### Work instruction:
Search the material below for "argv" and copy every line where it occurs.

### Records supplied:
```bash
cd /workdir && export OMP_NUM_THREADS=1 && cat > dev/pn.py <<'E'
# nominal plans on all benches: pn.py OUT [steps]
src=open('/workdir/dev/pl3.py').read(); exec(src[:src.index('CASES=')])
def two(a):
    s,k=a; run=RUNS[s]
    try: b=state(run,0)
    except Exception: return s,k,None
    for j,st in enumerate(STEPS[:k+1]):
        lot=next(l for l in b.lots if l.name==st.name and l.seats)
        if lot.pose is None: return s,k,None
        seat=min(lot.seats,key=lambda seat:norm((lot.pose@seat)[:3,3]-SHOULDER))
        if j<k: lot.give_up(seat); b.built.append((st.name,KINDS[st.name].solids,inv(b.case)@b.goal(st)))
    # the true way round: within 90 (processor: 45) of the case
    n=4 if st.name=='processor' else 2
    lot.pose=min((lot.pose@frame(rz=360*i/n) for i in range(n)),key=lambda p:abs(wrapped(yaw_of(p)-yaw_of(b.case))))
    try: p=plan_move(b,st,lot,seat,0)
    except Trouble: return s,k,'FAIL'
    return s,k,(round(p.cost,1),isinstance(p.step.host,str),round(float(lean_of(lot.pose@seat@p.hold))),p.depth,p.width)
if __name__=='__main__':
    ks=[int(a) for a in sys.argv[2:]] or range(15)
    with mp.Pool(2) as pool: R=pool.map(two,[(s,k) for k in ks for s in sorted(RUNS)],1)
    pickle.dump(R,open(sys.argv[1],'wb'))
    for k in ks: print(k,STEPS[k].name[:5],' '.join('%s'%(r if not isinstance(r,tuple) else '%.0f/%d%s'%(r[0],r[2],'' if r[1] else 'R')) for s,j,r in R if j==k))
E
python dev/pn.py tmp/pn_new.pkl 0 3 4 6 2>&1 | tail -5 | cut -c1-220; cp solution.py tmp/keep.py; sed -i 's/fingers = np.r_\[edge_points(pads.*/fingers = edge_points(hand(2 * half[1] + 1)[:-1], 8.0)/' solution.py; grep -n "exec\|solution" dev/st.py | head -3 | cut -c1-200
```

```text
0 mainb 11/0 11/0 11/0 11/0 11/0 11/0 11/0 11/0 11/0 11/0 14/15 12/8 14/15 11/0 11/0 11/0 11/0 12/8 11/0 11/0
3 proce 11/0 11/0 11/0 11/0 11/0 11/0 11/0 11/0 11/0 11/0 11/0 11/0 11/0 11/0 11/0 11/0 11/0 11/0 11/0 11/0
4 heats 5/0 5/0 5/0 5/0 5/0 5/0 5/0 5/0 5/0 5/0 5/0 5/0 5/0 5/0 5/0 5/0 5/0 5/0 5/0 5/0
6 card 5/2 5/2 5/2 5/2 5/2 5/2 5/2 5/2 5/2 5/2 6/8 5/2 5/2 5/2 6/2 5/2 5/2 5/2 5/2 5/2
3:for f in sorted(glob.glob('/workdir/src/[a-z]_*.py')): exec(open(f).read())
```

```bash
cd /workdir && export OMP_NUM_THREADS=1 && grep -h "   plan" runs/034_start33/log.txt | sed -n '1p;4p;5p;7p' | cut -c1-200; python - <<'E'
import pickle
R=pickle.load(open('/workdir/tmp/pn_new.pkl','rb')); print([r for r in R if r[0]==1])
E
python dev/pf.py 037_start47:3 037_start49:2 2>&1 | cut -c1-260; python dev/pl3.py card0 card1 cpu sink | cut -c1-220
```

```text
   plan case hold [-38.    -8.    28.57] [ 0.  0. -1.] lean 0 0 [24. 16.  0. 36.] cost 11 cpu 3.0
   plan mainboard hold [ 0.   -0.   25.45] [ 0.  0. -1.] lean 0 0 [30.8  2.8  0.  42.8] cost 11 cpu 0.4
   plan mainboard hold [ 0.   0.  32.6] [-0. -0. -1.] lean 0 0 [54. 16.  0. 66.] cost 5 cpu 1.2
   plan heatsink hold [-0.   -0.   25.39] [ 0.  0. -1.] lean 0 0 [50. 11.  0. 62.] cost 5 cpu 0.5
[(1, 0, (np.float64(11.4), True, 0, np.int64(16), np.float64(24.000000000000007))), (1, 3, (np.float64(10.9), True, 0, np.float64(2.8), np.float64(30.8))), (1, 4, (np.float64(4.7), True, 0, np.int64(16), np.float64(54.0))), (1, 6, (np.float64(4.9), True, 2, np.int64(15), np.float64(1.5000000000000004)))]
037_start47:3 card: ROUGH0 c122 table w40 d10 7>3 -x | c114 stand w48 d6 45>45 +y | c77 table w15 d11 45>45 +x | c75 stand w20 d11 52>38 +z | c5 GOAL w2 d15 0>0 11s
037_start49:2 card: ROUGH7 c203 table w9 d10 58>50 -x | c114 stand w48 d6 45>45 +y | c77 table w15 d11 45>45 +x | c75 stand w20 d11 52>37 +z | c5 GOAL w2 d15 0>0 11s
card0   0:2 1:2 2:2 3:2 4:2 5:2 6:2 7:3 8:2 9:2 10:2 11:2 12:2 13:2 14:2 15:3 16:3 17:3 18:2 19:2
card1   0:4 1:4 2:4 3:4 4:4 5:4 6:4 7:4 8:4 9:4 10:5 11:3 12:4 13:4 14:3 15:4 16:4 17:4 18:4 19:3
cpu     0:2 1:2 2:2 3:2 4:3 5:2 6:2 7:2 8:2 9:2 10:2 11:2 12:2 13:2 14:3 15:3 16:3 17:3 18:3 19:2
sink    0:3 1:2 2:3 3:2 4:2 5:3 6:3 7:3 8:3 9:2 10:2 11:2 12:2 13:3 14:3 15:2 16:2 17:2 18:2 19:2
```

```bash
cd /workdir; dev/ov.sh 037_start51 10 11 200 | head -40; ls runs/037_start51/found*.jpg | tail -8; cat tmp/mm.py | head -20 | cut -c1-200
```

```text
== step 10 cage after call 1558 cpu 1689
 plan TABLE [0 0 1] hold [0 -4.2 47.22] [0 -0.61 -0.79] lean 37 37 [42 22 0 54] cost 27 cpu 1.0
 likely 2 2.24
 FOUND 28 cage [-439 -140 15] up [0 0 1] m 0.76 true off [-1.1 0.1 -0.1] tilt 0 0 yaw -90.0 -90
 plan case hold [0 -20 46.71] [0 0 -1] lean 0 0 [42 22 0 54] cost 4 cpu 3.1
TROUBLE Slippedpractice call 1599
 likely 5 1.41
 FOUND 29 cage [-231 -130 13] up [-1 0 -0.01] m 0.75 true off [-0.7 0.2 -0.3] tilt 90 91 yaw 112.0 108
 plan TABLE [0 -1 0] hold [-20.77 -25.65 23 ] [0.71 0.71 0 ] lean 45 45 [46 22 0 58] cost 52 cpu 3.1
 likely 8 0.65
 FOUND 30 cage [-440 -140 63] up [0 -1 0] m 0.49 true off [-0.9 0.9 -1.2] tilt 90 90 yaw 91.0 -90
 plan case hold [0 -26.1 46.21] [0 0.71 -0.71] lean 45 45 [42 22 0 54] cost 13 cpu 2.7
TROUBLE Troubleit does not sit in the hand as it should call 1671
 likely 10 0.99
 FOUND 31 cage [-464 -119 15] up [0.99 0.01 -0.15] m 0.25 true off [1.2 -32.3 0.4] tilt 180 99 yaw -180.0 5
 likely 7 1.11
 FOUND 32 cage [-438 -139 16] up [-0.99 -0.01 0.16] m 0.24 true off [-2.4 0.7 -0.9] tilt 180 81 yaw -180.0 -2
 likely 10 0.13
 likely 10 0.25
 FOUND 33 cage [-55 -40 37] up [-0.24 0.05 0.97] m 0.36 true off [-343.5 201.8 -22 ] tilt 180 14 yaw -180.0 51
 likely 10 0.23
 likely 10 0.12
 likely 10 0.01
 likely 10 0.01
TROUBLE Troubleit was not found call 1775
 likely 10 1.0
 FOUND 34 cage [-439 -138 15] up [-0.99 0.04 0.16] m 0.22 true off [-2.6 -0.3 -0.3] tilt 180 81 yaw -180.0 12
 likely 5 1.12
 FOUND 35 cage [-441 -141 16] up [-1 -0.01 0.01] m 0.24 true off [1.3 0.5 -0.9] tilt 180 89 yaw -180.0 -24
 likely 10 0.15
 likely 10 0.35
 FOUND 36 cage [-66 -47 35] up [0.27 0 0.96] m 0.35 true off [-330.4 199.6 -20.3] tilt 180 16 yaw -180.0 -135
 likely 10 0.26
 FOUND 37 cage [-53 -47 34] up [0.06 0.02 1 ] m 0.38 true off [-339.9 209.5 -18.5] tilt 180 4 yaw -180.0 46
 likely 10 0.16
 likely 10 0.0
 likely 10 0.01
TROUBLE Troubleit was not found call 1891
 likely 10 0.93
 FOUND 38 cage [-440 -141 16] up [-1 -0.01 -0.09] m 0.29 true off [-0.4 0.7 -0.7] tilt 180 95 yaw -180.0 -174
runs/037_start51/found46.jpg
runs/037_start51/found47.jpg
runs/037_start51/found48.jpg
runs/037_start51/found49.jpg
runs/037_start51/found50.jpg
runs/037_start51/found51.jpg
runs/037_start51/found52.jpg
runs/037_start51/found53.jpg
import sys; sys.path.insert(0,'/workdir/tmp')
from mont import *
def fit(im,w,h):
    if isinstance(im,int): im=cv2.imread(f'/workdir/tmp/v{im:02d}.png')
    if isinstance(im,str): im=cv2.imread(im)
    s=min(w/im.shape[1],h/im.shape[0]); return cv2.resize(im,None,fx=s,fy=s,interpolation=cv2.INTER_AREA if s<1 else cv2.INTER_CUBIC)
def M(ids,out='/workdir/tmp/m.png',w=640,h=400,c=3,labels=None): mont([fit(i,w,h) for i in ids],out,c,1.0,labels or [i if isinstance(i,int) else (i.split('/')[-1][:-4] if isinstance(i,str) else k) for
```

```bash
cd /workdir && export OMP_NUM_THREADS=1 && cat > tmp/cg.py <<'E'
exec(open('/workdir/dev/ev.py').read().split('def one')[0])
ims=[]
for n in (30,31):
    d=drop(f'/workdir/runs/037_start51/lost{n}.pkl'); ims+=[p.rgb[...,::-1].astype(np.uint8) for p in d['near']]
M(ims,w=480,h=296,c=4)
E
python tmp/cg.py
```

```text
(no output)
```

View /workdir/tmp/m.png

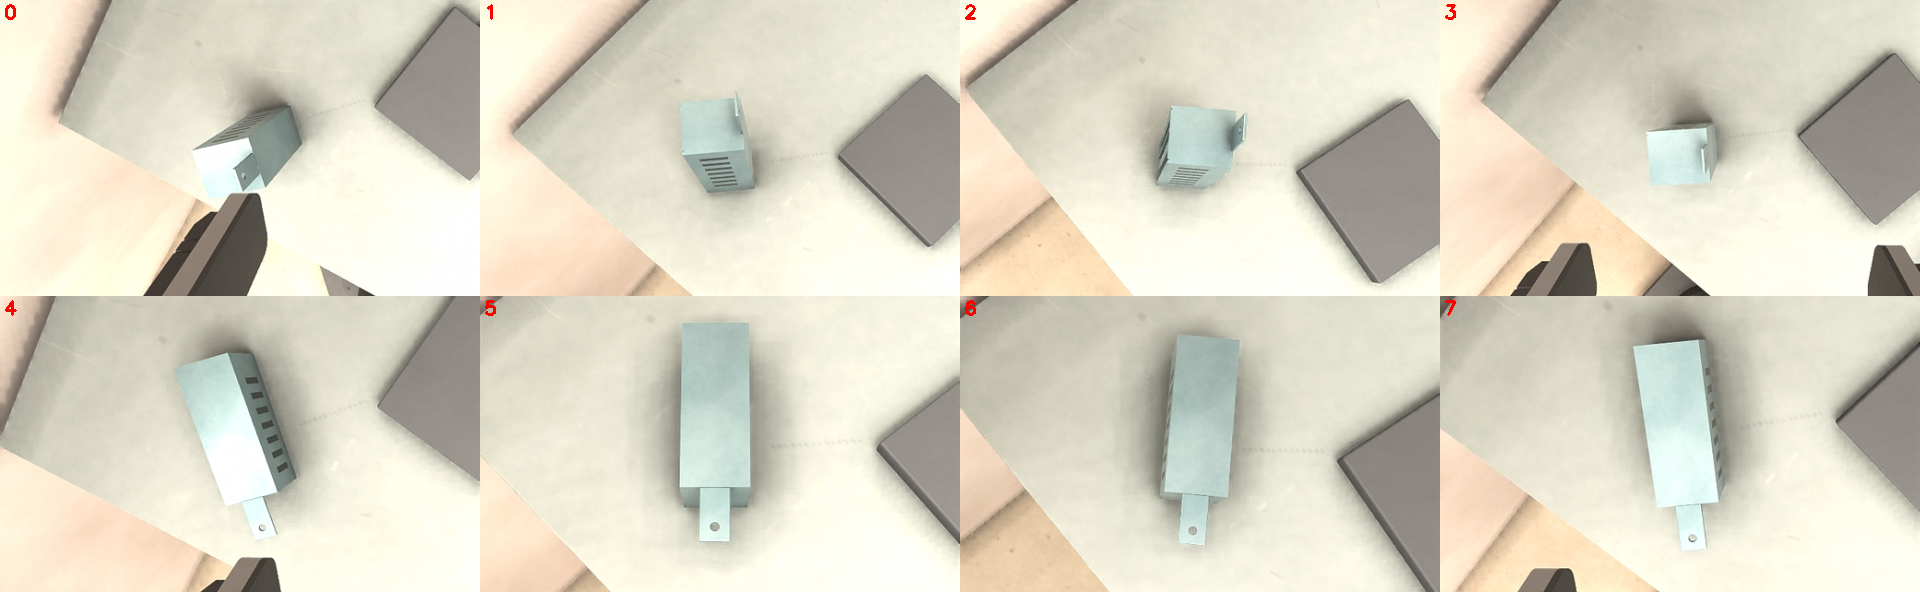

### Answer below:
    ks=[int(a) for a in sys.argv[2:]] or range(15)
    pickle.dump(R,open(sys.argv[1],'wb'))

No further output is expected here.